For Weerasethakul, this issue is no longer simply aesthetic: after the 2014 military coup, it’s one of political urgency. Pointing out that “the army has its own fortune teller”, he sounds less than happy at the state of affairs: “The country is run by superstition.” Weerasethakul is in a relatively fortunate position, in that his arcane films are not exactly populist and don’t depend on the mainstream Thai film industry for funding, but he has become cast as a significant voice of dissent in a difficult time. “For the record,” he says, “Cemetery is not censored: I refuse to submit it to the censor board. It’s not that they ban it, but the fact they ban other things.”

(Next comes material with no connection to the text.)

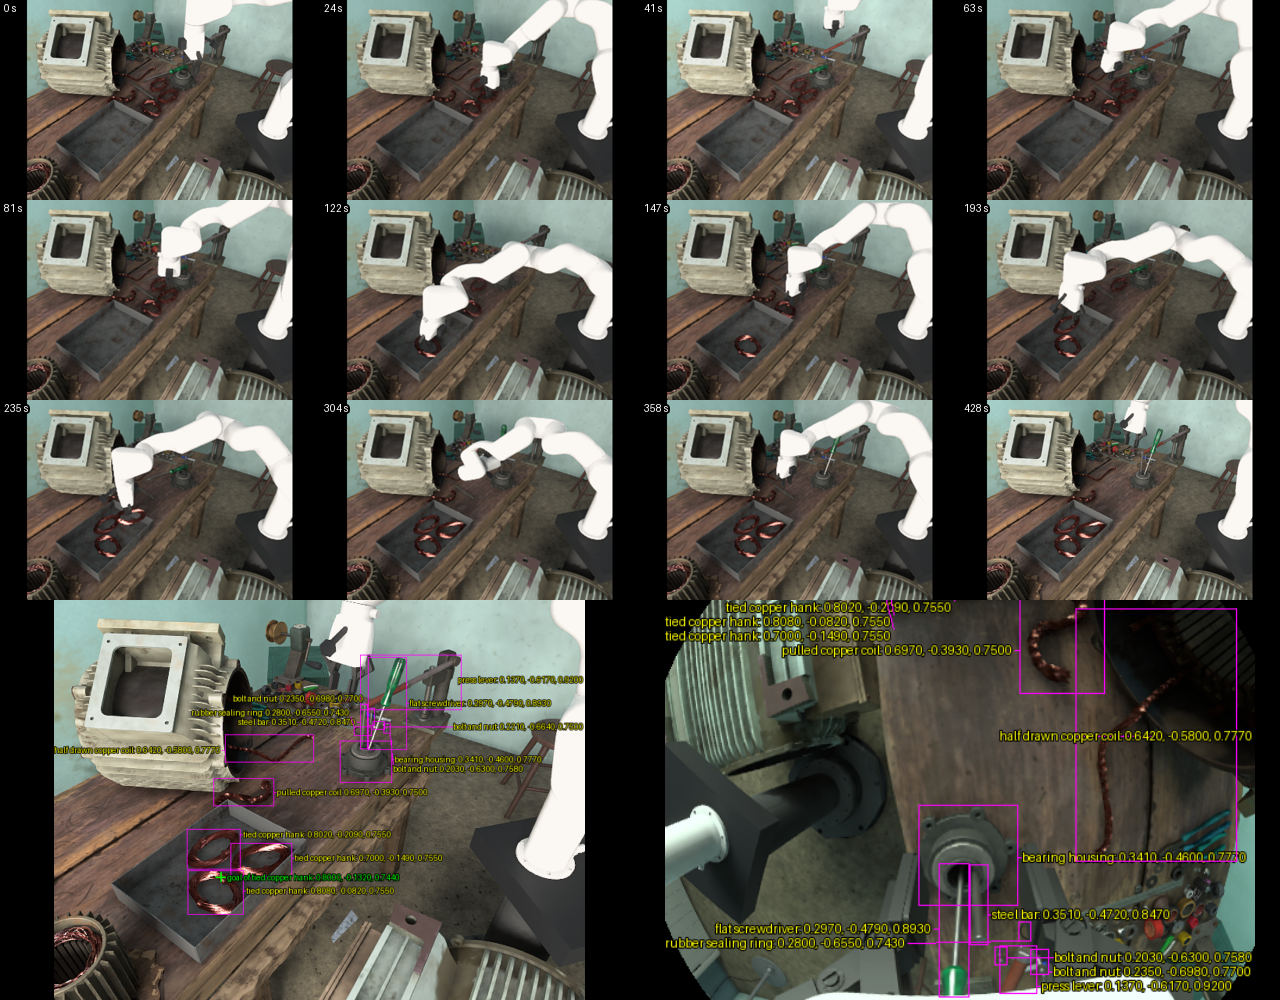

But in retrospect, the heavy presence of soldiers and the military in his films suggests a presentiment that turned out to be correct. Cemetery of Splendour, if nothing else, is a pointed analysis of the wounds the Thai military have inflicted on the country over the decades. “I like to show uniforms anyway, but in the course of the last 10 years the role of the army has got more and more difficult. I have shifted from symbolic uses to do with power, like being a sexual predator, to more reflect the political involvement they have had for a long time.” The mid-1960s communist insurgency, supported by Maoist China and leading to significant conflict in the north-east of the country, is the subject of Weerasethakul’s touring installation project Primitive, which grew directly out of his research for Uncle Boonmee (which is set in the same region).
But, he says, there’s nothing like dealing with Thai bureaucracy for keeping your feet on the ground. “When I go to get a driving licence or to report something missing to the police, they want to write down my profession. I say, ‘I am a film-maker’; and they say, ‘What?’ Then they write: ‘Freelance.’”
“In Thailand, being an artist or a film-maker is not considered a career.” Oh well, give the boy time. You never know, he just might get somewhere.
- Cemetery of Splendour is released in UK cinemas on 17 June, and the installation Primitive opens at Tate Modern, London, on the same date. Mysterious Object at Noon is released on DVD and Blu-Ray on 25 April.